Regarding sub-analysis of TIRADS 3 nodules (Tables 3-7), in the subgroup of 276 TIRADS 3 nodules, most were benign (222 nodules, 80.4%), while 54 nodules (19.6%) were malignant. Bethesda outcomes (Table 5) showed predominance of category 2 (211 nodules, 76.4%) followed by category 3 (41 nodules, 14.9%). Diagnostic performance was perfect (Table 6), with sensitivity, specificity, PPV, NPV and accuracy all at 100% and no false negatives. The association between FNA and Bethesda categories was highly significant (p < 0.001), as shown in Table 7, where all nodules in Bethesda 172 were benign, and all nodules in Bethesda 3 - 6 were malignant. These findings highlight the reliability of FNA in indeterminate nodules, even in TIRADS 3, and suggest a higher malignancy risk compared to international reports. These results are closer to Barbosa et al. (2019) [16], who reported a much higher rate (23.3%) in TIRADS 3. But disagree with Torres-Cuenca et al. (2025) [21] reported that lower malignancy rates in TIRADS 3 nodules (<5%) compared to the 19.6% malignant rate observed in my study. Yoon et al. (2014) [22] reported only 1.9% malignancy in TIRADS 3.
6. Conclusions
This study confirms the diagnostic value of integrating TIRADS, FNA and Bethesda systems in thyroid nodules evaluation. Most nodules were TIRDAS 3 (44.7%) and TIRADS 4 (37.6%) with a notable finding that 19.6% of TIRADS 3 nodules were malignant. This rate is significantly higher than the malignancy risk reported in international studies, where TIRADS 3 nodules generally show <5% malignancy.
FNA demonstrated excellent diagnostic performance (sensitivity 99.3%, specificity 100%, accuracy 99.8%) while the Bethesda system refined risk stratification with category 2 strongly associated with the benign outcomes (71.8%) and higher categories consistently linked to malignancy. The strong statistical association (p < 0.001) between FNA and Bethesda categories validates their predicative accuracy.
In conclusion, the combined use of TIRADS imaging, FNA cytology and Bethesda classification provides a reliable and cost-effective diagnostic pathway, minimizing unnecessary surgeries and ensuring timely detection of malignancy.
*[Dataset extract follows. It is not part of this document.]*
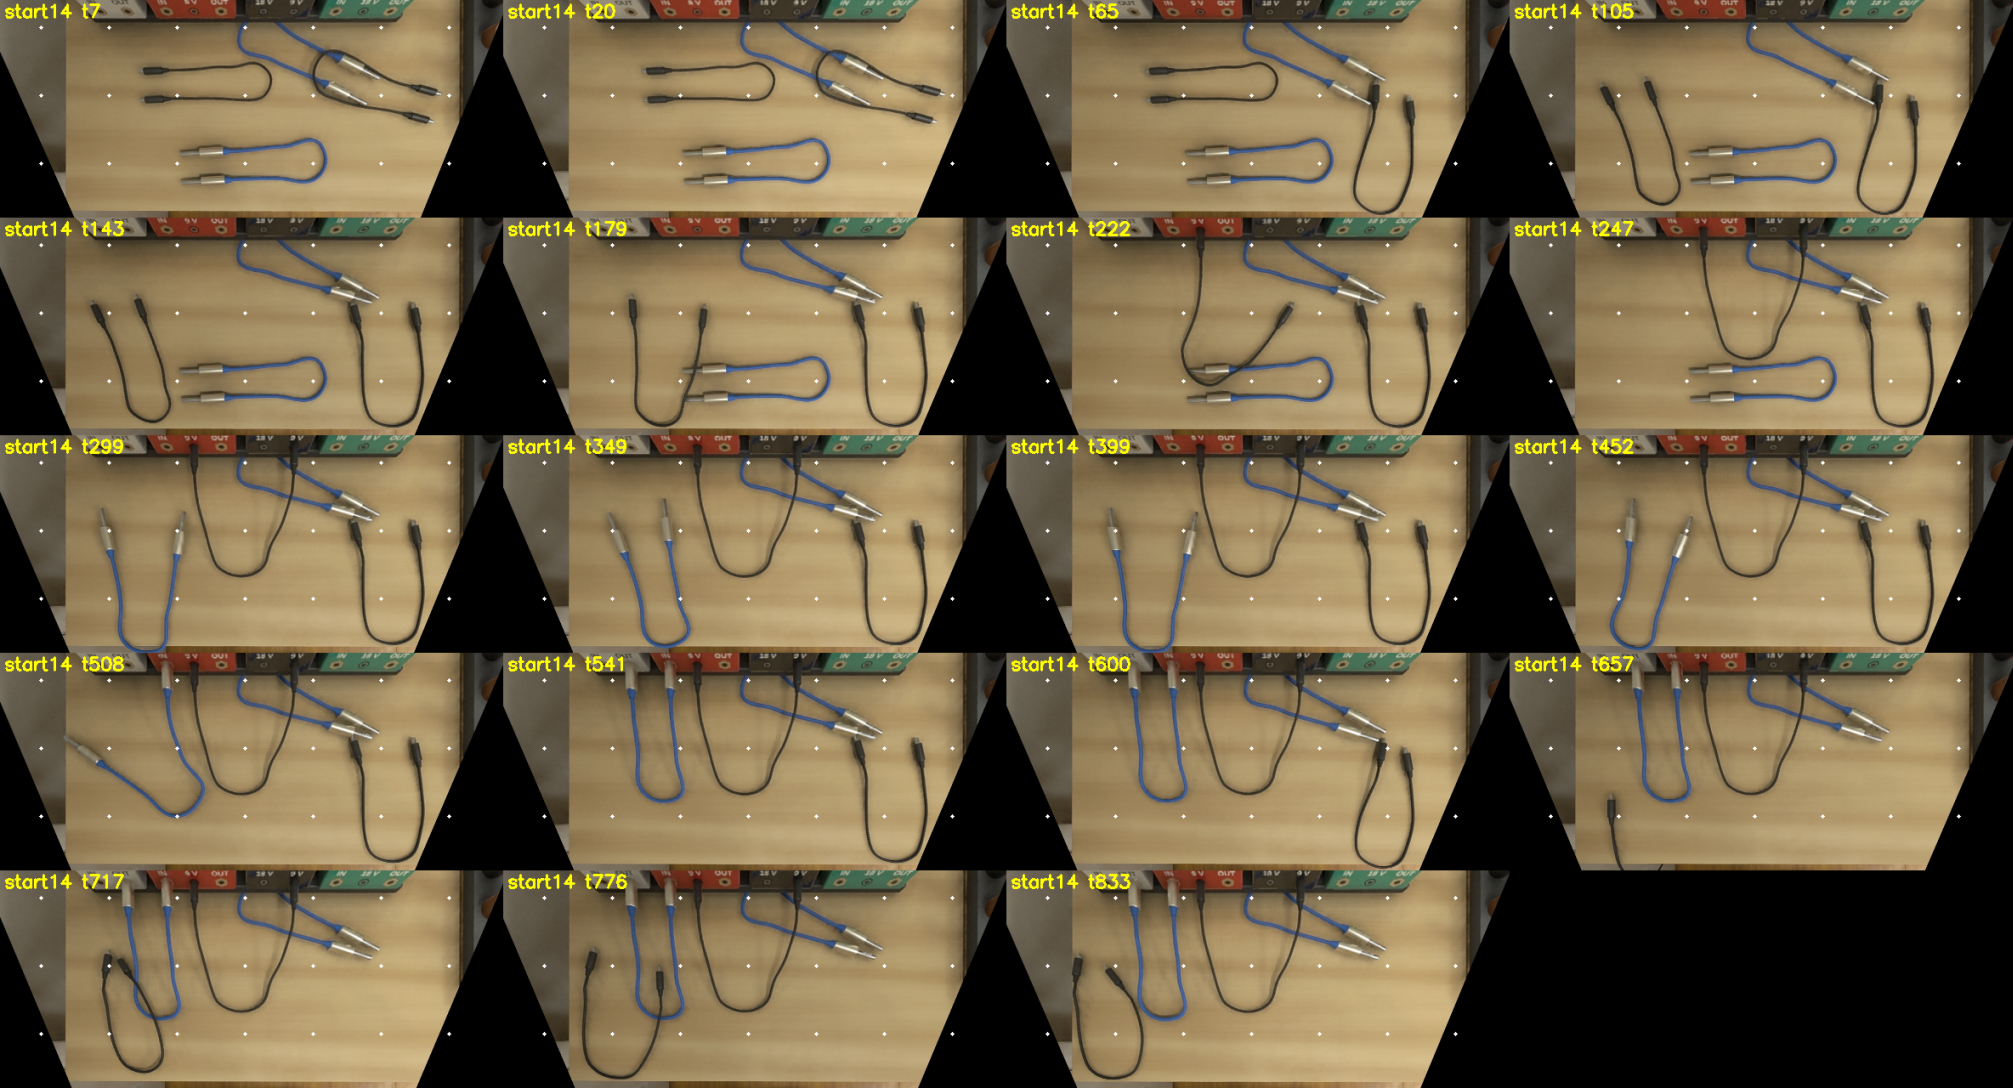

The higher malignancy rate observed in TIRADS 3 nodules in my population emphasizes the importance of FNA in indeterminate nodules.
Acknowledgements
This paper is dedicated to my colleagues for their invaluable guidance and expertise, to my family for their constant encouragement and support, and to all patients whose trust and experiences remain the foundation of progress in medical science.